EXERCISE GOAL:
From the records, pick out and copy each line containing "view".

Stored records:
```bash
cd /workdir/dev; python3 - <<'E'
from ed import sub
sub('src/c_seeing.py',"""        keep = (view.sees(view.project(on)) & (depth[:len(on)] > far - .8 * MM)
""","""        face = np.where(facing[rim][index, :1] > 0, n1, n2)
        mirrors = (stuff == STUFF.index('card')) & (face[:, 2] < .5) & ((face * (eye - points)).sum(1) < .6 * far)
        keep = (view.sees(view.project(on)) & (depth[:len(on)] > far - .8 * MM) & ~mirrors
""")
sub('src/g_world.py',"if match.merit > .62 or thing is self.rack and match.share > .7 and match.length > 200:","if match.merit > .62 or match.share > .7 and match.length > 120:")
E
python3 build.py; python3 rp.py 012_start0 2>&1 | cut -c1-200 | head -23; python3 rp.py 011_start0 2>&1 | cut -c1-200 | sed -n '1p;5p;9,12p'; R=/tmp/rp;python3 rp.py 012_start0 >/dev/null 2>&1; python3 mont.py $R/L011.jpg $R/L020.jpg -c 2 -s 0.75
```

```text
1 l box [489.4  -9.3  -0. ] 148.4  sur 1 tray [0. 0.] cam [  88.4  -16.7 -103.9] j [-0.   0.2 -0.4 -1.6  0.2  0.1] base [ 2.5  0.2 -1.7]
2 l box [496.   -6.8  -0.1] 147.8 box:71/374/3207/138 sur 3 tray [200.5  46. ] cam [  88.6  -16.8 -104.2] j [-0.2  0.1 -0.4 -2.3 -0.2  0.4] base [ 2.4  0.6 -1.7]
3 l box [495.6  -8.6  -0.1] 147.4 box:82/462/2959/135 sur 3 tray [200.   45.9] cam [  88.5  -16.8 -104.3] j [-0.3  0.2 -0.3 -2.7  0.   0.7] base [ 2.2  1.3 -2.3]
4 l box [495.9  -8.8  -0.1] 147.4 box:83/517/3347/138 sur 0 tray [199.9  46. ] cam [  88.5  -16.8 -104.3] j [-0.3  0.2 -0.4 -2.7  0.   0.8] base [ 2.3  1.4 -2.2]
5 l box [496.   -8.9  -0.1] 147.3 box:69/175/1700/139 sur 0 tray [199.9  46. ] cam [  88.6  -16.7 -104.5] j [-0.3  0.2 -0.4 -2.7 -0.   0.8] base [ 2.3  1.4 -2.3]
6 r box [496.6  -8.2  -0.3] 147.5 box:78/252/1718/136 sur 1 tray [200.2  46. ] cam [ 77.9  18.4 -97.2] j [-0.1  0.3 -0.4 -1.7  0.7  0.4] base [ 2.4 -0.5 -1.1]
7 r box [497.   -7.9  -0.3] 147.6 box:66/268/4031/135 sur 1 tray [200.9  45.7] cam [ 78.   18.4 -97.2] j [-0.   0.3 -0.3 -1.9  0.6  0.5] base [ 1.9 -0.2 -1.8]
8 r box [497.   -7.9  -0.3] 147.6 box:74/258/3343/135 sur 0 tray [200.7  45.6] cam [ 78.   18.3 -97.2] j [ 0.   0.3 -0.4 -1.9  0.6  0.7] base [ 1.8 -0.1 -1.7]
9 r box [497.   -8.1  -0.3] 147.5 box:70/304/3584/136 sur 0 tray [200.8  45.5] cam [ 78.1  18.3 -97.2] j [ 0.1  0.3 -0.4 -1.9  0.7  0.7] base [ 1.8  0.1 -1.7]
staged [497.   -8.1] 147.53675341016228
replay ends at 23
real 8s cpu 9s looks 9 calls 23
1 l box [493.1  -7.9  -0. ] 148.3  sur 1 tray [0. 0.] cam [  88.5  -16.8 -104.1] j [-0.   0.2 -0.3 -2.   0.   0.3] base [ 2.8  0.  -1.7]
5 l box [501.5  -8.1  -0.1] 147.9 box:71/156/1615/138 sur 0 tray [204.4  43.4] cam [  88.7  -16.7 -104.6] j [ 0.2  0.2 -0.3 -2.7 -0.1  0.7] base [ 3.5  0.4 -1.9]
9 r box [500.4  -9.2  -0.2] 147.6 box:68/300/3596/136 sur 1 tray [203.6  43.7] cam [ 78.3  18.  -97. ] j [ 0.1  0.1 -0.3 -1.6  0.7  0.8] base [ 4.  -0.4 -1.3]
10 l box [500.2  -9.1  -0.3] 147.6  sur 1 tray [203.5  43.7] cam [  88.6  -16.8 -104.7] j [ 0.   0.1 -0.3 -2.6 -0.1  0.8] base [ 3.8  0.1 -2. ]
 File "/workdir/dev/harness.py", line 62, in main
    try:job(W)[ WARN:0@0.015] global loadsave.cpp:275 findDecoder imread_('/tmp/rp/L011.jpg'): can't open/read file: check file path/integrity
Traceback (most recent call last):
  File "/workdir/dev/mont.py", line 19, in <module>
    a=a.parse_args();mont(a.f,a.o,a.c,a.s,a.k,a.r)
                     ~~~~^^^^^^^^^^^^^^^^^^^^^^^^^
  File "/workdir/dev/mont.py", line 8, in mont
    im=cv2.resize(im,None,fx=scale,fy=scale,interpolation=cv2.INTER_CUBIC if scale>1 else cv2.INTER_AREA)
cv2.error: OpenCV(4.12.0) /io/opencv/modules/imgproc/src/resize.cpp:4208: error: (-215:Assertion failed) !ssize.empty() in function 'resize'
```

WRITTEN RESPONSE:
sub('src/c_seeing.py',"""        keep = (view.sees(view.project(on)) & (depth[:len(on)] > far - .8 * MM)
        keep = (view.sees(view.project(on)) & (depth[:len(on)] > far - .8 * MM) & ~mirrors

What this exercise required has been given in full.